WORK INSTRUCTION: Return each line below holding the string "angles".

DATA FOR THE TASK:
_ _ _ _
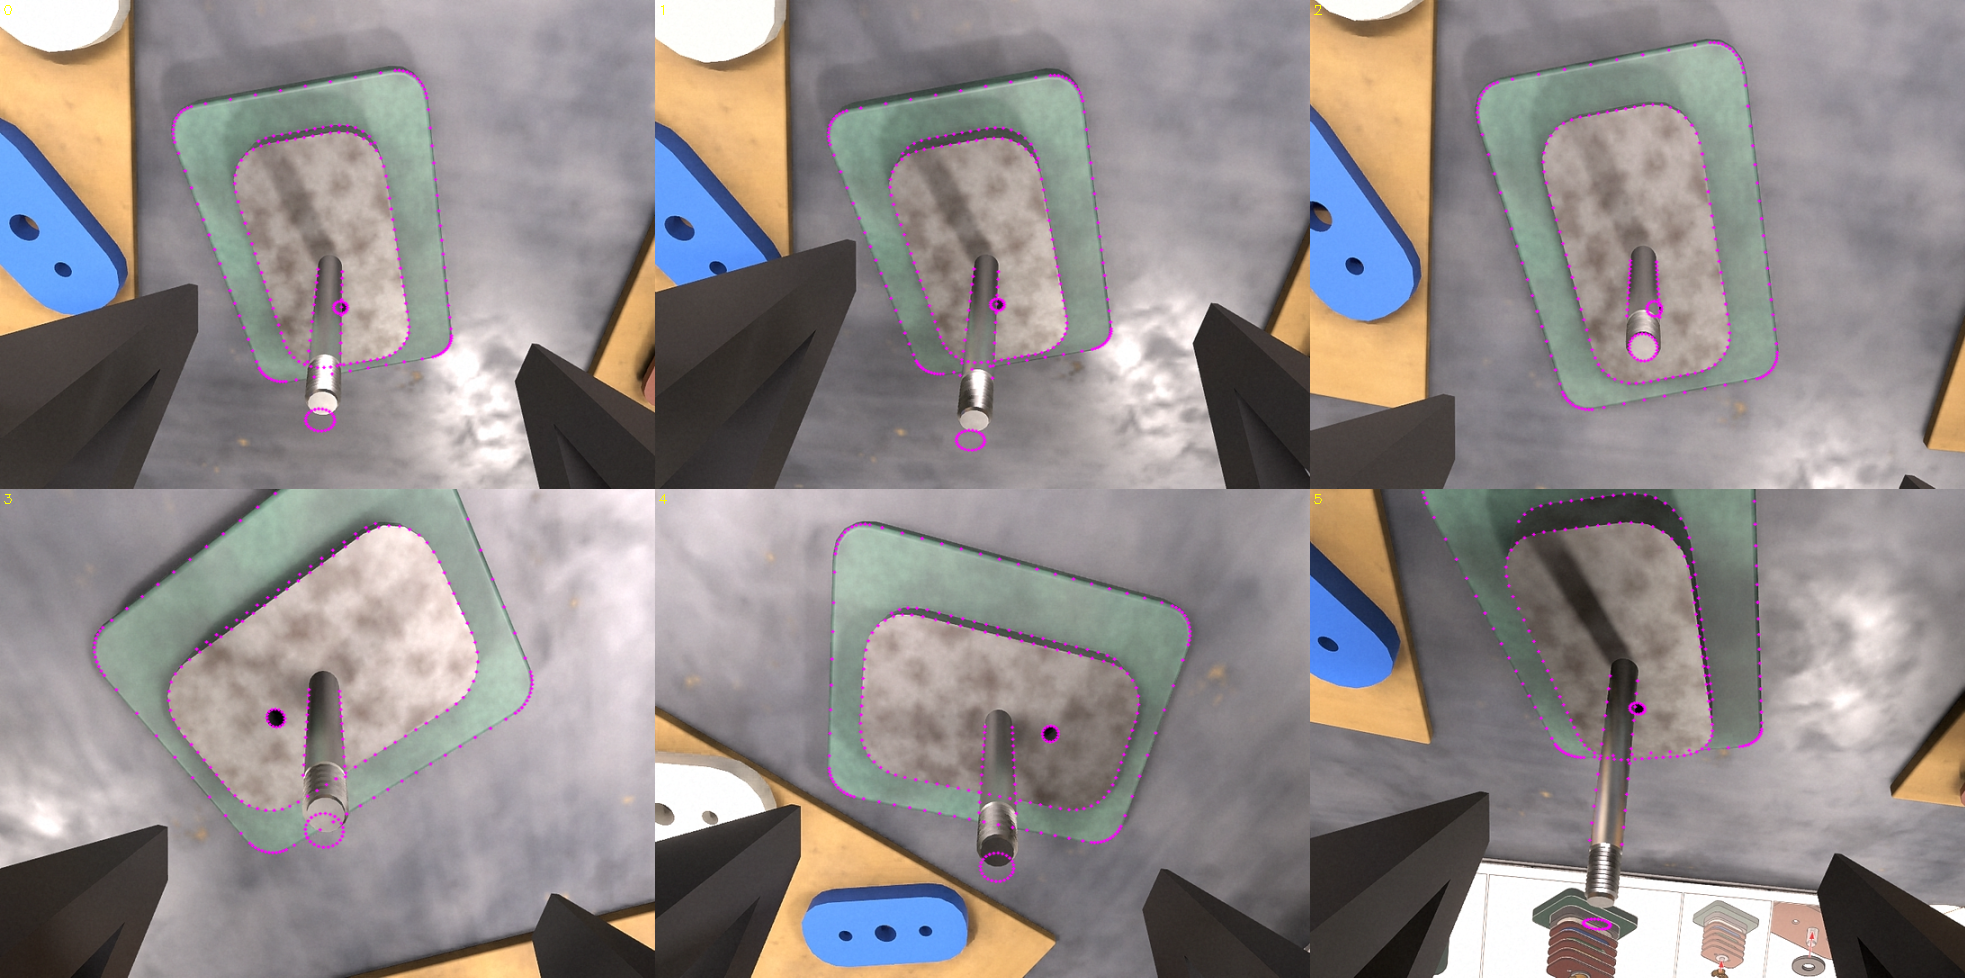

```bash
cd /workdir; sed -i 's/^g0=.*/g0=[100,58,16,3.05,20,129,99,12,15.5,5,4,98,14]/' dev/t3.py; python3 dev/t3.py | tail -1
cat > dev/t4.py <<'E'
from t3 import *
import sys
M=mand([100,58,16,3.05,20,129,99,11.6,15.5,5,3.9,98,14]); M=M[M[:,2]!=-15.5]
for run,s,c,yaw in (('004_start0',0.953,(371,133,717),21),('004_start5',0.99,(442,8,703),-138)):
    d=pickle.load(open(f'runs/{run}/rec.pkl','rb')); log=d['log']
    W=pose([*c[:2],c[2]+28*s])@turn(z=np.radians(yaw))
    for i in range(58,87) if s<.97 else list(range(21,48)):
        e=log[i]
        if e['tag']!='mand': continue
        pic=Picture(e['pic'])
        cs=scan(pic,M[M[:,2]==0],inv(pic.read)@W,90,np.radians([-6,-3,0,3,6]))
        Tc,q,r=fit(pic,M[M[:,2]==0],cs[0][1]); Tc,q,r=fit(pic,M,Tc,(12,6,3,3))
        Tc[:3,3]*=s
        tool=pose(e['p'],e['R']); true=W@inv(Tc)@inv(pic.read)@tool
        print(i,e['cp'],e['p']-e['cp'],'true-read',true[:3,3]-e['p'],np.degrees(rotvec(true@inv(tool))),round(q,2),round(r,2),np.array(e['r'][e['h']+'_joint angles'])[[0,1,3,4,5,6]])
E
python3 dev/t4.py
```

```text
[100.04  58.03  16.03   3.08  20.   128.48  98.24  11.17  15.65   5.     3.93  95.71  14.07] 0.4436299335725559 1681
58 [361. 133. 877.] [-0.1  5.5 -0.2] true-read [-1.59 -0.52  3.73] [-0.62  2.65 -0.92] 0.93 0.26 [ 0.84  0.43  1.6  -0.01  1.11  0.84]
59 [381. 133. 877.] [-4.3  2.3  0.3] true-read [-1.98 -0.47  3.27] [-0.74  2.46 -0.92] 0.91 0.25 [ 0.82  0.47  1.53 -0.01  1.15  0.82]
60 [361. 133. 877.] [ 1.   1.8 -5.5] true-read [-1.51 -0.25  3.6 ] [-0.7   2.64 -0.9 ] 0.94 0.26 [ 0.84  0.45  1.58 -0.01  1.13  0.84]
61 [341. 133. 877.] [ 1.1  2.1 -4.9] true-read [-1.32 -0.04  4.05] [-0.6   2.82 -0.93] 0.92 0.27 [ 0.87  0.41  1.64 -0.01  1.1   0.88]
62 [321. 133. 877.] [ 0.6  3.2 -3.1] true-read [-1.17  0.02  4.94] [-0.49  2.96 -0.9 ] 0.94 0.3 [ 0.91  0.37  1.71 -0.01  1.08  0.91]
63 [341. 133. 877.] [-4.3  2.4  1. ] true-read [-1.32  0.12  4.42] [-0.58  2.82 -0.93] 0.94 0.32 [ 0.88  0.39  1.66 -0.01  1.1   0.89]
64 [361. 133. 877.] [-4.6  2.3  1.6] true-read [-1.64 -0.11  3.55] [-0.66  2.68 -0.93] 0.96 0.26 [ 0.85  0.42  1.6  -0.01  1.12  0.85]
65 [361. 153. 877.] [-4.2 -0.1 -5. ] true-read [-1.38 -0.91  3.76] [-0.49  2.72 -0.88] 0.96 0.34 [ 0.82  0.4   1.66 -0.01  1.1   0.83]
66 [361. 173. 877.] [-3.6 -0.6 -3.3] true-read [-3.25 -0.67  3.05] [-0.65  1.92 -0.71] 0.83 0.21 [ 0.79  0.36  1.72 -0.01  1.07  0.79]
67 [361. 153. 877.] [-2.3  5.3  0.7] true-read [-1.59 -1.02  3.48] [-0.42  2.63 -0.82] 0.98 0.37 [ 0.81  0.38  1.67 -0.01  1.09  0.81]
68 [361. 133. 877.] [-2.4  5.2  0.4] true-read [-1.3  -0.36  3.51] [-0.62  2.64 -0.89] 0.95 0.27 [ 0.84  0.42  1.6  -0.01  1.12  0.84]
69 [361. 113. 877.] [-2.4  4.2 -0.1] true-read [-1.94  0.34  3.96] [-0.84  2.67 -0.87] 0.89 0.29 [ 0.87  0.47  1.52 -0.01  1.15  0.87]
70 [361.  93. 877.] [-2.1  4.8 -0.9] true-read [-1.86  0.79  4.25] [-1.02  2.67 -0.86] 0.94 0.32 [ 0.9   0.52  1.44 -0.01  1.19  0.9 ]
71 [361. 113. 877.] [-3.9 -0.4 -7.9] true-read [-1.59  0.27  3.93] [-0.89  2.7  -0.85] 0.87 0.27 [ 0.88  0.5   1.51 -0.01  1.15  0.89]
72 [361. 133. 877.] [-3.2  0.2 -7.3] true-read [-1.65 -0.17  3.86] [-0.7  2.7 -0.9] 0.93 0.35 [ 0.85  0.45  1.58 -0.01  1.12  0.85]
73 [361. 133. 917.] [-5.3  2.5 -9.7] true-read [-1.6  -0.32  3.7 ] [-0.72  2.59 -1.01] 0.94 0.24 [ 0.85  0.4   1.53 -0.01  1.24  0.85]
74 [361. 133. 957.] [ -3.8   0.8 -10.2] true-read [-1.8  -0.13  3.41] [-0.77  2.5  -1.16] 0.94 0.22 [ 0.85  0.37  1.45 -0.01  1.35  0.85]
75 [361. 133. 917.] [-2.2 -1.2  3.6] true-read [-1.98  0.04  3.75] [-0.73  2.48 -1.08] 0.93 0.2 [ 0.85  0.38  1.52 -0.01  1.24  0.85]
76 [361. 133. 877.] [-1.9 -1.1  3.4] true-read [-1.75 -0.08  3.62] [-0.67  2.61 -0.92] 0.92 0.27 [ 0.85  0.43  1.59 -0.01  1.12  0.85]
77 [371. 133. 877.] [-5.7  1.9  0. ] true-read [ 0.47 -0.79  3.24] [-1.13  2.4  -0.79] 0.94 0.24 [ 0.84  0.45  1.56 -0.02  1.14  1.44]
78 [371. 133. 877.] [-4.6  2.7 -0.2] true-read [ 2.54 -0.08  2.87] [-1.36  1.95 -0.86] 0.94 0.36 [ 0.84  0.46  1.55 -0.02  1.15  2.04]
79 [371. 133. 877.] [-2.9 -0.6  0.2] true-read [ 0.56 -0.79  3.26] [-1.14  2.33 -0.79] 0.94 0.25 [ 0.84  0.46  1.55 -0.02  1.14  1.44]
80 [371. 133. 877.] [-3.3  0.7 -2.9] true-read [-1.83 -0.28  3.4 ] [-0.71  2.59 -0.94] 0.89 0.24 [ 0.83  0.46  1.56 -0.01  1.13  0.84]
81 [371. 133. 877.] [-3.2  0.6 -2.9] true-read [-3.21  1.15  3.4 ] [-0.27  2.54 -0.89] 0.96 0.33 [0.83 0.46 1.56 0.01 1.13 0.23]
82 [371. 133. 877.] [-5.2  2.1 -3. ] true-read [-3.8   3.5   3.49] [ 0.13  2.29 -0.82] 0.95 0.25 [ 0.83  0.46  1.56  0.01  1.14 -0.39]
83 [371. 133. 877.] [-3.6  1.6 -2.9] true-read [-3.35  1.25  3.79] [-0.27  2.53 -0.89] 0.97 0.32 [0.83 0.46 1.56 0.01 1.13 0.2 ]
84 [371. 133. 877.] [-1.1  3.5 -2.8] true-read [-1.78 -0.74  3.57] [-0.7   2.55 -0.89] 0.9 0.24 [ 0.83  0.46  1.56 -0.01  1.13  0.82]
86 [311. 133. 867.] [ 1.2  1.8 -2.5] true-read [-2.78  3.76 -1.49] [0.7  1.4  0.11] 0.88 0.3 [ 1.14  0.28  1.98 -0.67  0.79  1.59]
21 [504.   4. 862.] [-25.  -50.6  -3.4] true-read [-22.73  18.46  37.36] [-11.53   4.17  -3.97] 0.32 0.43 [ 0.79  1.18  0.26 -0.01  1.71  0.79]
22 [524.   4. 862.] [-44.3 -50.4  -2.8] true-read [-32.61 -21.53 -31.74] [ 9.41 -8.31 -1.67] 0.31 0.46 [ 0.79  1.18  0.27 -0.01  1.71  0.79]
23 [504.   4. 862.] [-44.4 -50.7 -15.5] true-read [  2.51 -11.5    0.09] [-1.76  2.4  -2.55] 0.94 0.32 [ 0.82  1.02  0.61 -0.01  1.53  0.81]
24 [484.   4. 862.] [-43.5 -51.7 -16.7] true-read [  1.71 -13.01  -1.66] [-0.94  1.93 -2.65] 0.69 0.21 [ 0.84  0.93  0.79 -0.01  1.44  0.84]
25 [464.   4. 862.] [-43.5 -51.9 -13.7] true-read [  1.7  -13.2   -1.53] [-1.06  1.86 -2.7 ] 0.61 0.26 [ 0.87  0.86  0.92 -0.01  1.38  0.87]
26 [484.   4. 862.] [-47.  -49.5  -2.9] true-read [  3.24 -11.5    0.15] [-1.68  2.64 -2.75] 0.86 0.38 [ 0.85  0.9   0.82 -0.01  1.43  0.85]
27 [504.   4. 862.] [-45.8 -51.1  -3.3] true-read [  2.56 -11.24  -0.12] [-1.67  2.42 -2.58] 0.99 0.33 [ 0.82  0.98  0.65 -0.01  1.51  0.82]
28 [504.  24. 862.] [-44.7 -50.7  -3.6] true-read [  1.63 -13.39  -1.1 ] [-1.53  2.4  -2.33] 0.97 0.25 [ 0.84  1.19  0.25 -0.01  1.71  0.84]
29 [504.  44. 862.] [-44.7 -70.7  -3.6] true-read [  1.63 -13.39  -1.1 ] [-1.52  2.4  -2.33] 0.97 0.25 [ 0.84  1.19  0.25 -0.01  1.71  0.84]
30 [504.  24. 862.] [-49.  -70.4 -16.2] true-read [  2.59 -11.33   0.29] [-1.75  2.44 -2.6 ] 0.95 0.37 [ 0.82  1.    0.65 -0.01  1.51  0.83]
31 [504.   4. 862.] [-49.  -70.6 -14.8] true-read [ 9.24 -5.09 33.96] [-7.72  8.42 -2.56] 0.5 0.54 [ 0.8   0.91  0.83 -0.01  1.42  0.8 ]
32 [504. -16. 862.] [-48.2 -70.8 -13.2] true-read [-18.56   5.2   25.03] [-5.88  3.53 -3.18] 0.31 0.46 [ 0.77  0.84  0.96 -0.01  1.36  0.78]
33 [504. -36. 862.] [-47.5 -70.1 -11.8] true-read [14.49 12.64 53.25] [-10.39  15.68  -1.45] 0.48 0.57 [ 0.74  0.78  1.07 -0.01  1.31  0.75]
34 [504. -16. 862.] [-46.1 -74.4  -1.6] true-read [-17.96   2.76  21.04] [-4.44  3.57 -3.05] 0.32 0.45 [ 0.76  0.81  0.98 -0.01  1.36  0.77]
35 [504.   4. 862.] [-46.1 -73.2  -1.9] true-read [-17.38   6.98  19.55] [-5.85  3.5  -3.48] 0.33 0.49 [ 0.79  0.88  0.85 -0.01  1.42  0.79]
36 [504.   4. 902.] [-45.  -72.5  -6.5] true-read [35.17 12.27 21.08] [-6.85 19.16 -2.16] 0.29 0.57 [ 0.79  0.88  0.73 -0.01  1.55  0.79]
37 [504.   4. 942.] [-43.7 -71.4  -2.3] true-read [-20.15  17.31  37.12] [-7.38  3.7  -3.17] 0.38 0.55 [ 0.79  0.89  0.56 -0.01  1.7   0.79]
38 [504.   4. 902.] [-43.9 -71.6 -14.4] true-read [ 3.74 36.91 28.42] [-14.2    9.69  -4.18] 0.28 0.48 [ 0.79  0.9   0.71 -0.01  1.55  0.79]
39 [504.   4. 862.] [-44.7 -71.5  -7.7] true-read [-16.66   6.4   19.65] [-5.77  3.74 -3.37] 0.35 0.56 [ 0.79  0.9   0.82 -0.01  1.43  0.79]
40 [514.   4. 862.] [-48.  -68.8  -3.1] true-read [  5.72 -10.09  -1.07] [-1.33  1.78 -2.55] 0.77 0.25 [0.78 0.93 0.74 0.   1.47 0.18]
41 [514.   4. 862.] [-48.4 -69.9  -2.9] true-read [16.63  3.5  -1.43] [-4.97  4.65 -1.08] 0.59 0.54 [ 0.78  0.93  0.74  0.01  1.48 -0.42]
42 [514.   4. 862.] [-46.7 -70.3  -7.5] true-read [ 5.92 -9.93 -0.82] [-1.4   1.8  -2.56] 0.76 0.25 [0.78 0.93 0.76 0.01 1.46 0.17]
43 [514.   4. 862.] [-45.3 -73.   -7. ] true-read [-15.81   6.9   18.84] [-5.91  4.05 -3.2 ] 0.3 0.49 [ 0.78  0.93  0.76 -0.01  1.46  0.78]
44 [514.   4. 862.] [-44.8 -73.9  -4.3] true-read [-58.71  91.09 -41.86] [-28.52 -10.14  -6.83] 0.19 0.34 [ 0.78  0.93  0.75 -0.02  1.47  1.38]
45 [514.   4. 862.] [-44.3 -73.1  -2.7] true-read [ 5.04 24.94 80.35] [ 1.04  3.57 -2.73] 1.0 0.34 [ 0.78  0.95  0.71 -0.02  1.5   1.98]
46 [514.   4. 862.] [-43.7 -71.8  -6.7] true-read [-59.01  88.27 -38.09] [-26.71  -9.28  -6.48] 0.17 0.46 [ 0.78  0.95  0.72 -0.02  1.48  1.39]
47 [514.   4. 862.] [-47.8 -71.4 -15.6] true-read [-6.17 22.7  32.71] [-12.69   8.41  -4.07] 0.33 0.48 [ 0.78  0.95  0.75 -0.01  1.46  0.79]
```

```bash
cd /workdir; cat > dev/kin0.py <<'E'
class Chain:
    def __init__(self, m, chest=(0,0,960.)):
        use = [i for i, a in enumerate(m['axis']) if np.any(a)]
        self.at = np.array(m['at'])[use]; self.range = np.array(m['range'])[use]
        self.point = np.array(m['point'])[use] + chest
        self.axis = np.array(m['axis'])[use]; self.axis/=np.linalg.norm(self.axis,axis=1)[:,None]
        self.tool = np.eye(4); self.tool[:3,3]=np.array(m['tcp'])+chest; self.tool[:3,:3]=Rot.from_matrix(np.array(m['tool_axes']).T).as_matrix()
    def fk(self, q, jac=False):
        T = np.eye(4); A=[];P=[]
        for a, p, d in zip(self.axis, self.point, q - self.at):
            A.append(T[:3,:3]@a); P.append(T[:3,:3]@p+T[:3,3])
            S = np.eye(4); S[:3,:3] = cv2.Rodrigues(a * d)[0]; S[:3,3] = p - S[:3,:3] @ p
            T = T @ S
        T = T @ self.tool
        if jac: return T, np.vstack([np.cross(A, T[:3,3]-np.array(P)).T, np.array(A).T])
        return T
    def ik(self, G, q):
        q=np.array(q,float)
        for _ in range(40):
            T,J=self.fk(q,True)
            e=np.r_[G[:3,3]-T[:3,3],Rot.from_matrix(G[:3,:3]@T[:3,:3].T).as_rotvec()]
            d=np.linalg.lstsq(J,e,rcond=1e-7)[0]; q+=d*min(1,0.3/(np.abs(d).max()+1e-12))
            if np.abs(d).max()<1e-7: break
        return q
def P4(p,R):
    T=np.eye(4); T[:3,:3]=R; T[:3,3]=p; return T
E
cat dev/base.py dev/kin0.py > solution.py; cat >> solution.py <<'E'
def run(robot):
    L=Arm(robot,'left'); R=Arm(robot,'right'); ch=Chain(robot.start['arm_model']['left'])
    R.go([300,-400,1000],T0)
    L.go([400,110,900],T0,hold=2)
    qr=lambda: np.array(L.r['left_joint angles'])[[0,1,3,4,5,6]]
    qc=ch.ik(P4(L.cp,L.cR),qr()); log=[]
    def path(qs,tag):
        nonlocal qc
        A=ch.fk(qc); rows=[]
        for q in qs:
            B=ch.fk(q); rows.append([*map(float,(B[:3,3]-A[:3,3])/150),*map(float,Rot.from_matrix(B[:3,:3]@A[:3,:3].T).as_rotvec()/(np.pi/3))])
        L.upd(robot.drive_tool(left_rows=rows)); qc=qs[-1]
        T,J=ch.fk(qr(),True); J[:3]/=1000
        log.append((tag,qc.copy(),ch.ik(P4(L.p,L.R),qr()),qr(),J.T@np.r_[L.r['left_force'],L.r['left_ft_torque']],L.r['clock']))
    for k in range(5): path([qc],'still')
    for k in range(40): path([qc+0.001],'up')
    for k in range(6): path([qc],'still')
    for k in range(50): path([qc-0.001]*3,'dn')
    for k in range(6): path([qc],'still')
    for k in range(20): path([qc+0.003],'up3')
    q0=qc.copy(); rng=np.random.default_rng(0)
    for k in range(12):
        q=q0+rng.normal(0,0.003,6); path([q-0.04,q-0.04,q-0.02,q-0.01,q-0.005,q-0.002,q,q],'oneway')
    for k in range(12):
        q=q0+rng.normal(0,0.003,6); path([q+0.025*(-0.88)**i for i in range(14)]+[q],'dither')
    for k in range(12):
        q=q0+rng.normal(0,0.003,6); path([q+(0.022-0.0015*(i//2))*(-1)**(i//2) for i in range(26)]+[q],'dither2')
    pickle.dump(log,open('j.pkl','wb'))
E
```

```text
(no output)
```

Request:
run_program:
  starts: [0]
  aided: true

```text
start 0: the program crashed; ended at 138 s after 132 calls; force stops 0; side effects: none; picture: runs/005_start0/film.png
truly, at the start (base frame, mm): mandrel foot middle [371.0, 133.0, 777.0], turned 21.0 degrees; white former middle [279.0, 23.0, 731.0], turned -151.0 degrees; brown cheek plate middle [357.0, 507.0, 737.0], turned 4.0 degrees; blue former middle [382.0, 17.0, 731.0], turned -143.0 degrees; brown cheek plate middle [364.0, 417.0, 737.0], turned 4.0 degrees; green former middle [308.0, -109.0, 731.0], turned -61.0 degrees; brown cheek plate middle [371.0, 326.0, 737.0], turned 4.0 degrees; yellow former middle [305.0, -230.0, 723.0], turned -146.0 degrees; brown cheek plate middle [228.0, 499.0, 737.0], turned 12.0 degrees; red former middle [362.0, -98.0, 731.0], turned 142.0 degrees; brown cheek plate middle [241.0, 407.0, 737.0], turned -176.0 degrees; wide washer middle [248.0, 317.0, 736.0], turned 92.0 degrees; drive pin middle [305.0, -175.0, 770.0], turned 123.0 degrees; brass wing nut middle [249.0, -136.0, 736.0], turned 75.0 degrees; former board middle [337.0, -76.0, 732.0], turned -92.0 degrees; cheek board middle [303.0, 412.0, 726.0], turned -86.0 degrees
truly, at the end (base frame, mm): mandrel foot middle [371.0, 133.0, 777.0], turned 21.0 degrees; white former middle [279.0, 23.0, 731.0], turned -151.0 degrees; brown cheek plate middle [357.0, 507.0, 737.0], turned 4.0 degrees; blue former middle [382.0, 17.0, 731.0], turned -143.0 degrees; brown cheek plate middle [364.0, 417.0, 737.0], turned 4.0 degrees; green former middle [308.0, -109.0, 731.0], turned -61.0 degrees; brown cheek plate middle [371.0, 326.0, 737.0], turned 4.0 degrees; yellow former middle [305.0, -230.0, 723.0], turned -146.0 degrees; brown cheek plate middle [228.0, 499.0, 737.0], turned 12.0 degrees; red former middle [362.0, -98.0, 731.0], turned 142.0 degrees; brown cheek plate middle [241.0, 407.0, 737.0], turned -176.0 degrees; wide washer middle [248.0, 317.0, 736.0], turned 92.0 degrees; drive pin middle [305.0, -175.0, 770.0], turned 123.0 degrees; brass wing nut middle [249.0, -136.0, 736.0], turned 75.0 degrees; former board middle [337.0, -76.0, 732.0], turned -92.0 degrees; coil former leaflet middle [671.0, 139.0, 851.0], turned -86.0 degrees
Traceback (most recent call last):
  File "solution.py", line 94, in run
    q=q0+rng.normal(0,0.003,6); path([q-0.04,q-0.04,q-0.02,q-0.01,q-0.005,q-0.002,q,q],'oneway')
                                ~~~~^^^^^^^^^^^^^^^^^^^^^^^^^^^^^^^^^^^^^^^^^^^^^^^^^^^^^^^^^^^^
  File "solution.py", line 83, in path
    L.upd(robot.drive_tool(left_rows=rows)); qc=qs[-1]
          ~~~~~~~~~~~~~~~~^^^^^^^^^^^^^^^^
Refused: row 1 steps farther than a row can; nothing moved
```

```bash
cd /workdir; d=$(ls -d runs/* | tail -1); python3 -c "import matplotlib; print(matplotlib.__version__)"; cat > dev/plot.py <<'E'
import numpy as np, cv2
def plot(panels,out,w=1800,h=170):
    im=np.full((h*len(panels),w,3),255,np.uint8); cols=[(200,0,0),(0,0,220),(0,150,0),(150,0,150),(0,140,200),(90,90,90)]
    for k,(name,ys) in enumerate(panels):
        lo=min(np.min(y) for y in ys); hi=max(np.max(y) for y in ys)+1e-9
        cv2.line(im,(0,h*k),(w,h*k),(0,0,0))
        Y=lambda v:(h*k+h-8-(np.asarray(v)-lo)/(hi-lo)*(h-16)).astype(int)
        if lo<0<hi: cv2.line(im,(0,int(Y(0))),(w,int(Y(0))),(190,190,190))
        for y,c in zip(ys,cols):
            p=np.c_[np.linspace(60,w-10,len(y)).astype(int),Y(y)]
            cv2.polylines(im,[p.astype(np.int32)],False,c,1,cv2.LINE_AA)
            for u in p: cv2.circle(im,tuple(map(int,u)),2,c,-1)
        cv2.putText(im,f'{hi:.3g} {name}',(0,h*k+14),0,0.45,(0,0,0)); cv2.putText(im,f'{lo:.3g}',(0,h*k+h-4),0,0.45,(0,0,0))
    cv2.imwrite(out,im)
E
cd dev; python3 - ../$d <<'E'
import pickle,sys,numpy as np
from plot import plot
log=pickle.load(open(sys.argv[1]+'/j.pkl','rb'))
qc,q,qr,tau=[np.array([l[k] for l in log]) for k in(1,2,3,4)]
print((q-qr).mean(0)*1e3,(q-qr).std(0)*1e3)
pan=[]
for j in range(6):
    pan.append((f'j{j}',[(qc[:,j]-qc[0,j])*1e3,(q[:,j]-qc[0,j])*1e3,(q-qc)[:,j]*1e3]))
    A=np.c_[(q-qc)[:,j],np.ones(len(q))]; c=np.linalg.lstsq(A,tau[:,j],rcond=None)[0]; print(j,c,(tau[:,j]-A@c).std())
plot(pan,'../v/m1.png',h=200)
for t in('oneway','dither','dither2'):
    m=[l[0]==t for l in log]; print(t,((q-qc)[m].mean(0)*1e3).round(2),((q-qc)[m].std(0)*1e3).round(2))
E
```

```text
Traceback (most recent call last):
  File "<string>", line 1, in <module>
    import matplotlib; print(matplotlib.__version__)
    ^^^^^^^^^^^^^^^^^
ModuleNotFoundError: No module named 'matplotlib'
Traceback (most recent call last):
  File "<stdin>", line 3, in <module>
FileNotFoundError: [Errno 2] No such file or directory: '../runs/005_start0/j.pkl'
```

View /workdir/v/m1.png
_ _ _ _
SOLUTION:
        print(i,e['cp'],e['p']-e['cp'],'true-read',true[:3,3]-e['p'],np.degrees(rotvec(true@inv(tool))),round(q,2),round(r,2),np.array(e['r'][e['h']+'_joint angles'])[[0,1,3,4,5,6]])
    qr=lambda: np.array(L.r['left_joint angles'])[[0,1,3,4,5,6]]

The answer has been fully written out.